Тут дюжий храбрец шкипер Салвесен протиснулся сквозь ряды горожан и, бросив орлиный взгляд в сторону Пюдде-фьорда, решительно заявил, наматывая на палец свой непокорный черный ус:
— Шхуна не подошла еще даже к замку, так что у нас есть время прополоскать глотку. Пошли быстрей, а не то нас хватит удар!
С этими словами он бросился бежать. Ему во что бы то ни стало нужно промочить горло, иначе он не сможет весело крикнуть «ура!» в честь короля, когда тот наконец появится в Бергене. На какие только жертвы не пойдешь ради отечества!
Вслед за Салвесеном двинулся другой здоровяк шкипер, который тоже ни за какие блага мира не хотел бы изменить родине.
— Юн! — закричал Георг Старший. — Я вынужден выйти из игры! Я охрип, а солнце припекает голову так, что она вот-вот треснет!
— Подожди минутку! — слабым голосом отозвался Юн Старший. — Поддержи меня, чертов идиот!
С этими словами он соскользнул со своей клячи прямо в объятия стоявшего рядом горожанина, чуть не сбив его с ног. Даже не взглянув на свою жертву, Юн Старший двинулся вслед за Георгом Старшим, который громко проклинал свою затекшую спину. Его мундир был по крайней мере на пять номеров меньше положенного ему размера.
Выйдя на улицу, оба скрылись за широкой дверью погребка. Солнце продолжало припекать. Дамы в дверях склада вытирали лица и шеи, а их пышные груди от избытка жизненных сил то и дело вздымались и опускались под тесной шнуровкой.

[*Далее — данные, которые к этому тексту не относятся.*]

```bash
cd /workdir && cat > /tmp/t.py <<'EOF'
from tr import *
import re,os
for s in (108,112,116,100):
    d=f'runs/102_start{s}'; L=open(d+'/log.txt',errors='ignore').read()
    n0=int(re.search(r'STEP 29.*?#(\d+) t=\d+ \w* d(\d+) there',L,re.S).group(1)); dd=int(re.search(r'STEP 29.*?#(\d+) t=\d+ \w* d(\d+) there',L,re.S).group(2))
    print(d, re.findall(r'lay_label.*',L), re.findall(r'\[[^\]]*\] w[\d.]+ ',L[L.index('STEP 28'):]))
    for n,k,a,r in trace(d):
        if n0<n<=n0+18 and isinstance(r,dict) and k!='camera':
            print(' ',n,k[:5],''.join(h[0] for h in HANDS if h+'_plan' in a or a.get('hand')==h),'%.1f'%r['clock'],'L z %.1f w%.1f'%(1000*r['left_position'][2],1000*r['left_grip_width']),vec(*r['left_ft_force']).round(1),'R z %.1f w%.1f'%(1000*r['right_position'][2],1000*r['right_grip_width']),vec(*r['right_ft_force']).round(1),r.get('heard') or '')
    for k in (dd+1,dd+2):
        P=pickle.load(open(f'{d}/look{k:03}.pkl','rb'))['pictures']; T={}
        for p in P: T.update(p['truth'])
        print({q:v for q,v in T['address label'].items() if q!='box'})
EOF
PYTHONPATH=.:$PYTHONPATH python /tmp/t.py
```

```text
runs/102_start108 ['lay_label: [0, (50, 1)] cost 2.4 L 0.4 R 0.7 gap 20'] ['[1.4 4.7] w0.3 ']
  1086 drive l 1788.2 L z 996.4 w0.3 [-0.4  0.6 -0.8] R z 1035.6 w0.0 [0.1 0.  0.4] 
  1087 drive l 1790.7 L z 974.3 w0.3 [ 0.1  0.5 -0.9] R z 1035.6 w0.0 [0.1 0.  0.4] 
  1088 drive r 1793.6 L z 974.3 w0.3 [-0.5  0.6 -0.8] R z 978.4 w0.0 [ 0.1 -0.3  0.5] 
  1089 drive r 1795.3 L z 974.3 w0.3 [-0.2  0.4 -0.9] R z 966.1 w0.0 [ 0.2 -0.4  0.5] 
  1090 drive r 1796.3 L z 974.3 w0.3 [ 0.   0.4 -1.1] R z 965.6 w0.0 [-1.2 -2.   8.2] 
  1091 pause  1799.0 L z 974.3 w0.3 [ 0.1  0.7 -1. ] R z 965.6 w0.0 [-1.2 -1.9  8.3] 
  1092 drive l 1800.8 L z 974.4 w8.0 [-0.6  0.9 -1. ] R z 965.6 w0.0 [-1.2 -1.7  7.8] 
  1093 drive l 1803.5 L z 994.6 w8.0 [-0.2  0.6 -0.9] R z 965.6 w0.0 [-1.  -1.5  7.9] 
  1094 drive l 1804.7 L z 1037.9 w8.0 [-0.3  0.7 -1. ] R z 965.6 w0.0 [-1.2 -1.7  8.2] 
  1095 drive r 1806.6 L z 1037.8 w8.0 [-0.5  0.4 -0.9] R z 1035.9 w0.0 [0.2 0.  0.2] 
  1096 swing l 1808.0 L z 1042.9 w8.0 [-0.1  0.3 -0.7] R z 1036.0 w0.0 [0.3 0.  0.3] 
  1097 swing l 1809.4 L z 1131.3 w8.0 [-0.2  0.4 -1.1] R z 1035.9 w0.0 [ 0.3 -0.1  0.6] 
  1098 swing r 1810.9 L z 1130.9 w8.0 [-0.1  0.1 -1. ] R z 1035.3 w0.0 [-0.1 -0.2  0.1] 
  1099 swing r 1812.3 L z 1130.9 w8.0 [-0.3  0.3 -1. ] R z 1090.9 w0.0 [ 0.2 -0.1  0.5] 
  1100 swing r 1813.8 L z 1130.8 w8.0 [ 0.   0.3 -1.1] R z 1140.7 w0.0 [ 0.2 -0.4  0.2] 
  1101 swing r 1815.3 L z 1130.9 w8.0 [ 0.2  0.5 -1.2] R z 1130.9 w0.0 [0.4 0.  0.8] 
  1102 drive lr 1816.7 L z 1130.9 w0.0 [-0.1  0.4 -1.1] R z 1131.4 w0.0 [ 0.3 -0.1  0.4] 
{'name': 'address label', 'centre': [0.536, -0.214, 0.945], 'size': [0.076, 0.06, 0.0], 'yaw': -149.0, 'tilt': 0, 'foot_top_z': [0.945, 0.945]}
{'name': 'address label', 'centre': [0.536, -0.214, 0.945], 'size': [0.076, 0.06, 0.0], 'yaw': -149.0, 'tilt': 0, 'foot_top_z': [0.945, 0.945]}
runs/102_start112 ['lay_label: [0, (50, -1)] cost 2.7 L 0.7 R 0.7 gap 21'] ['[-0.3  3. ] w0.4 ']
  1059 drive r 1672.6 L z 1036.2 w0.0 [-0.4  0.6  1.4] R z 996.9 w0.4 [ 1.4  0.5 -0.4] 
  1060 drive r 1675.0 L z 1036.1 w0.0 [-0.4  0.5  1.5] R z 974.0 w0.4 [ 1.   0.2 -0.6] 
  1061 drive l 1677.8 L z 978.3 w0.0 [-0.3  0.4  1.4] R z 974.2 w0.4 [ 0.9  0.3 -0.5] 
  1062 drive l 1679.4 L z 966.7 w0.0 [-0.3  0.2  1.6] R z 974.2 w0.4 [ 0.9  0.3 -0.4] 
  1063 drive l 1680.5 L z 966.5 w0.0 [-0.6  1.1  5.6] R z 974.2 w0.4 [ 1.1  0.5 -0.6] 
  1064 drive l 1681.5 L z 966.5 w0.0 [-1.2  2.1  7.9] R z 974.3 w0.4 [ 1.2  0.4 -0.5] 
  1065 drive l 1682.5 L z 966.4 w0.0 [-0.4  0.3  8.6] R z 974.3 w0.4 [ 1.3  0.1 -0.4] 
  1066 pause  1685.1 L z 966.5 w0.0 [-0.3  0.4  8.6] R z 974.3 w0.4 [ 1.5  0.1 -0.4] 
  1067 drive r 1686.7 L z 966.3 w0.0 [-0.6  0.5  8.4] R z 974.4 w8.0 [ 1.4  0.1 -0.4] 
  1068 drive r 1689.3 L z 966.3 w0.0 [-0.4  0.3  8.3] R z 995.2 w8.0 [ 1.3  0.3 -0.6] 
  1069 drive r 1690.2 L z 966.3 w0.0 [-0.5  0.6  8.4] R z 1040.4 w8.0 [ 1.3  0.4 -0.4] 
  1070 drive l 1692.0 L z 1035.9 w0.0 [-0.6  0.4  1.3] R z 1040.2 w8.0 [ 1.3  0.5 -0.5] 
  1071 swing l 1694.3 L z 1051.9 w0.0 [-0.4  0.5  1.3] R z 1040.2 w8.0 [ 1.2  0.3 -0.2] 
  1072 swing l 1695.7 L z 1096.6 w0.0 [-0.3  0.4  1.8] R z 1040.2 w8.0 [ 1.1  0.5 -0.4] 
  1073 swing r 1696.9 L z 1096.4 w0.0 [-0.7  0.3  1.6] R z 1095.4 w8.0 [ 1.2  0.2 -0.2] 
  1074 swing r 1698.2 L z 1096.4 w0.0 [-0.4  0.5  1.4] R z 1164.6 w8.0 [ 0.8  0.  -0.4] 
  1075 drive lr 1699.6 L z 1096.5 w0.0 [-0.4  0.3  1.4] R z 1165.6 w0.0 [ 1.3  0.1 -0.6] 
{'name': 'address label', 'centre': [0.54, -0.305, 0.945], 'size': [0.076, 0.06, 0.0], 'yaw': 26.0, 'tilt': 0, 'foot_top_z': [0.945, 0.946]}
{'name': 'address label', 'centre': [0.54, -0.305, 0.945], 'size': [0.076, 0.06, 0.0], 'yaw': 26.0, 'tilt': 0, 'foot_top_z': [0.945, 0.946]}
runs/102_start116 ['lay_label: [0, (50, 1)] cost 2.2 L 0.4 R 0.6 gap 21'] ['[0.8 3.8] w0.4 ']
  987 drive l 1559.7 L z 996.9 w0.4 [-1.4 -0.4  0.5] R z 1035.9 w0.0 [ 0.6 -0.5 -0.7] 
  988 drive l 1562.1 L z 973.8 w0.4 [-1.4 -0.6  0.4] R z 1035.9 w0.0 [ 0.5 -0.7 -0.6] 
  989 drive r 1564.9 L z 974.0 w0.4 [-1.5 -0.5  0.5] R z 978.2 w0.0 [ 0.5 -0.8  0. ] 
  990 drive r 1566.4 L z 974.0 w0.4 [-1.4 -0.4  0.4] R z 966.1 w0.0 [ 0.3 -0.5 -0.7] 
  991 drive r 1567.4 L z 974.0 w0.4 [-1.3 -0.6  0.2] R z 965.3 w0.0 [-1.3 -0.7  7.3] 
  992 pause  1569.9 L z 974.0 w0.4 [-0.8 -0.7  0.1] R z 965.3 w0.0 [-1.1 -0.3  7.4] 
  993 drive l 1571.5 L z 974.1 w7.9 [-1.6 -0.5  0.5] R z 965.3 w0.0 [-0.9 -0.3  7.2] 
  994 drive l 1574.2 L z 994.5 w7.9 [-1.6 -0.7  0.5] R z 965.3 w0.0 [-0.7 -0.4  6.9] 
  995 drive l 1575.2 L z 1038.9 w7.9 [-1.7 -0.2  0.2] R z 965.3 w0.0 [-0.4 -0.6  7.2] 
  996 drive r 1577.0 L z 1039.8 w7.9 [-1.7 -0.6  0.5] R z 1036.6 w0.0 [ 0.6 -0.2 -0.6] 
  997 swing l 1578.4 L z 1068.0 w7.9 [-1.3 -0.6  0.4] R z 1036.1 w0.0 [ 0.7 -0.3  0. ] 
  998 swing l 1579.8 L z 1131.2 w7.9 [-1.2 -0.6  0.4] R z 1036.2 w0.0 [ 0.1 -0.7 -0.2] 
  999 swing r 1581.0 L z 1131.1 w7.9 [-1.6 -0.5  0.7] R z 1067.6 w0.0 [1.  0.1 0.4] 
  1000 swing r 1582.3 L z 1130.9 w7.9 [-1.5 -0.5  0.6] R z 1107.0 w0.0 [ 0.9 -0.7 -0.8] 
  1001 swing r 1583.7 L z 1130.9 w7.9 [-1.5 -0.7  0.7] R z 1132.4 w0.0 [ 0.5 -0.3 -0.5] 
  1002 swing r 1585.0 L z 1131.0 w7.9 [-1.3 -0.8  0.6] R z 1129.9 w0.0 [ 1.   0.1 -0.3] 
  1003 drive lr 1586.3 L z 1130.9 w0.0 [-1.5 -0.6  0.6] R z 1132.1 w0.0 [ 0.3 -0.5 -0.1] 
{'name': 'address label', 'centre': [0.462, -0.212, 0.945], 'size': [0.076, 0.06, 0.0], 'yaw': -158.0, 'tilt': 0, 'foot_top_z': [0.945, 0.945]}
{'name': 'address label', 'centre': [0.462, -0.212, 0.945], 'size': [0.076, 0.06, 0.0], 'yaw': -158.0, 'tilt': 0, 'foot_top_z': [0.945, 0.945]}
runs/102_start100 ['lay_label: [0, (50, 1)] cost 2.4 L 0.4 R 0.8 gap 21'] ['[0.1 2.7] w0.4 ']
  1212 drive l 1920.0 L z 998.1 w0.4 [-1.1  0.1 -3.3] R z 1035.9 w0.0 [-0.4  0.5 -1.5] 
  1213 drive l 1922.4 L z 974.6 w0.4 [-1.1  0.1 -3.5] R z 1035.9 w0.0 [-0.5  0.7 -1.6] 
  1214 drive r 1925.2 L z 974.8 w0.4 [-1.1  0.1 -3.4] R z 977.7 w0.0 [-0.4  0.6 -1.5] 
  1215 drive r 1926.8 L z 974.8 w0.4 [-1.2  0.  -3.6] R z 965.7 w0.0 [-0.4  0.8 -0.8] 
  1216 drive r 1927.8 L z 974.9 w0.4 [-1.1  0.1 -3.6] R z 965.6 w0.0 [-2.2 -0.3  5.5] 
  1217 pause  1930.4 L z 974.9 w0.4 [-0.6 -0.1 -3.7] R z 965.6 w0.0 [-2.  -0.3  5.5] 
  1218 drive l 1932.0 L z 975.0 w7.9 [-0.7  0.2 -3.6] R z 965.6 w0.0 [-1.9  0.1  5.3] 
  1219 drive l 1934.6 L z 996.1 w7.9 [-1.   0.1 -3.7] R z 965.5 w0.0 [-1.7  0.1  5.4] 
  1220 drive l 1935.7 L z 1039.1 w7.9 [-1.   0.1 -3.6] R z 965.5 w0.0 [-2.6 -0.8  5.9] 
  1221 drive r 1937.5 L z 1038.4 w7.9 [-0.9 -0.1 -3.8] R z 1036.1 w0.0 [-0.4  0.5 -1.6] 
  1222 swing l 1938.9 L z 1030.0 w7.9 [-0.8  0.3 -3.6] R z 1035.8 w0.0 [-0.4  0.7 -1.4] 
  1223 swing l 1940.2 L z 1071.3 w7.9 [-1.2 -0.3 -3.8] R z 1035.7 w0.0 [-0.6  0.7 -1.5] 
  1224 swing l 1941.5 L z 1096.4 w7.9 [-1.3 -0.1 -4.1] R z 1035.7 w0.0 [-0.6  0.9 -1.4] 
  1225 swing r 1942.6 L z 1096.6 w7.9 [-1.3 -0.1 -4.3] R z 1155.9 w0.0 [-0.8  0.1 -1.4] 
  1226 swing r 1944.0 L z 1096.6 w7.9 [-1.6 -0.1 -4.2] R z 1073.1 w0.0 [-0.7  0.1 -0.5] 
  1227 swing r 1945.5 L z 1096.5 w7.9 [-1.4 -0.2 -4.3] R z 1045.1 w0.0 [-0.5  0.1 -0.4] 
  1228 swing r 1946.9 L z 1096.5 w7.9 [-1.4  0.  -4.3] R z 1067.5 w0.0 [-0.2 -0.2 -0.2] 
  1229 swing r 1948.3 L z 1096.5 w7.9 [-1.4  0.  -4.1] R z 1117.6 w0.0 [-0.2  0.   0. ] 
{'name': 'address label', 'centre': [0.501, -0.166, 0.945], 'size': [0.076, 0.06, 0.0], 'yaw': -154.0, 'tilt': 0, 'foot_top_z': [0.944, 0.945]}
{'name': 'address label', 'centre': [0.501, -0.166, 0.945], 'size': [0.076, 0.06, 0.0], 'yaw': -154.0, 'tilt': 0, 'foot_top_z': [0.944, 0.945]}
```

Время тянулось медленно, как обычно тянется время в ожидании.
Но вот приговоренный самим собой к смерти шкипер Салвесен исцелился. Его глотка больше не напоминала, как и у Георга Старшего, пустыню Сахару. Скорее она была похожа на цветущий оазис. То же произошло и с Юном Старшим, коего в связи с его пятым посещением погребка, почтили званием сира Юна. Его добрый друг Георг Старший не ощущал больше, что мундир стягивает ему плечи. Он держался теперь прямо, стал остроумен и общителен. Другие тоже бросали меткие реплики и рассказывали разные истории… А на улице двери погребка превратились в настоящую западню. Ни один бергенец не мог пройти мимо, не побывав в плену своего врага. Как устоять против такого оружия, как сверкающие бокалы и позолоченные краны, а главное — вино. Ха-ха! Как издевались мужчины над бедными женщинами с их жалким кофейником. Ха-ха! Гражданская гвардия вызывающе махала ружьями и алебардами в сторону дверей склада…
— Куда же запропастился король? — раздавались время от времени громкие возгласы, и тысячи голов любопытствуя вытягивались на длинных шеях. Никаких королей и принцев и в помине не было. Хоть бы один какой-нибудь! Солнце припекало как никогда раньше. Узкие мундиры снова стеснили грудь. Снова разболелись головы у всадников. Снова смертоносный песок Сахары одержал верх над цветущими оазисами в могучих глотках шкиперов. И снова на улице зазвенели колокольчики над притолоками дверей, и позолоченные краны начали открываться и закрываться с удивительной предупредительностью. Ведь каждому хотелось полюбоваться этим божественным зрелищем два, а то и три или даже четыре раза.